Pflanzliche Insektenkiller

Wenn eine Fliege oder Ameise auf den zweigeteilten Fangblättern der Pflanze herumkrabbelt, registriert die Pflanze diese Berührung sofort. In Sekundenbruchteilen klappt sie ihre Blätter zusammen und hält so ihre Beute fest. Wie in einem kleinen „grünen Magen“ sorgen dann Drüsensekrete dafür, dass die Fliege verdaut wird. Die tierischen Nährstoffe – vor allem die Eiweiße – lassen die Pflanze gut gedeihen.
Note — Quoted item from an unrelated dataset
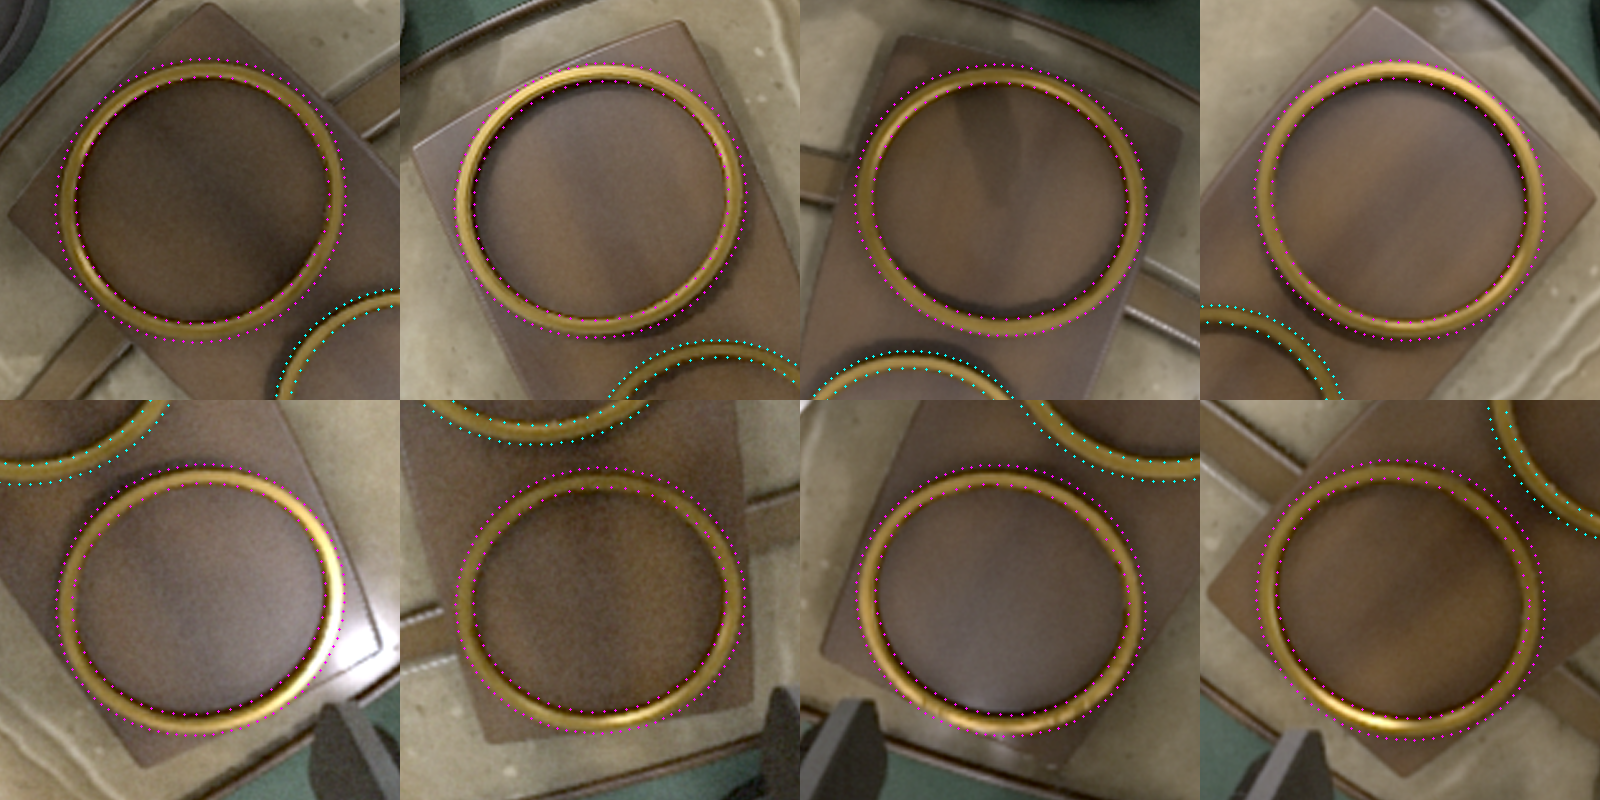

Steckt ein Insekt in der Falle fest, versucht es verzweifelt, sich zu befreien. Doch diese mechanischen Reize stimulieren die Venusfliegenfalle nur umso mehr: Sie produziert dann ein spezielles Hormon, das wiederum die Drüsen in der Fallenblättern zur Abgabe von Verdauungssekret anregt. Ist die Falle erst mal stimuliert, leitet sie chemische Signale an die anderen Fallenblätter weiter, die dann ebenfalls in erhöhte Fangbereitschaft versetzt werden. Aus gutem Grund, denn Insekten kommen selten allein: Wo eine Ameise auftaucht, sind die nächsten nicht weit.

Mehrtägige Verdauung

Nach einem Fang ist die Venusfliegenfalle rund zehn Tage mit der Verdauung beschäftigt. Dass die einzelnen Zähne nicht dichter einander stehen, hat übrigens einen Grund: So können kleinere Tiere wieder entwischen, für die sich die mühsame Verdauung nicht lohnen würden. Denn: Der Prozess bedeutet für die Venusfliegenfalle Wasserverlust, schließlich muss sie reichlich Verdauungssaft produzieren. Doch auch gegen das Austrocknen hat der pflanzliche Organismus ein Mittel: Bei Trockenheit macht ein bestimmtes Hormon die Pflanze unempfindlicher gegen Berührungen, so dass sie vorübergehend auf tierische Nahrung verzichtet. Sie hungert sozusagen, um nicht zu verdursten. In Zukunft wollen die Forscher das Erbgut der Venusfliegenfalle entschlüsseln – und damit Hinweise auf die Entstehungsgeschichte dieses faszinierenden pflanzlichen Insektenjägers gewinnen.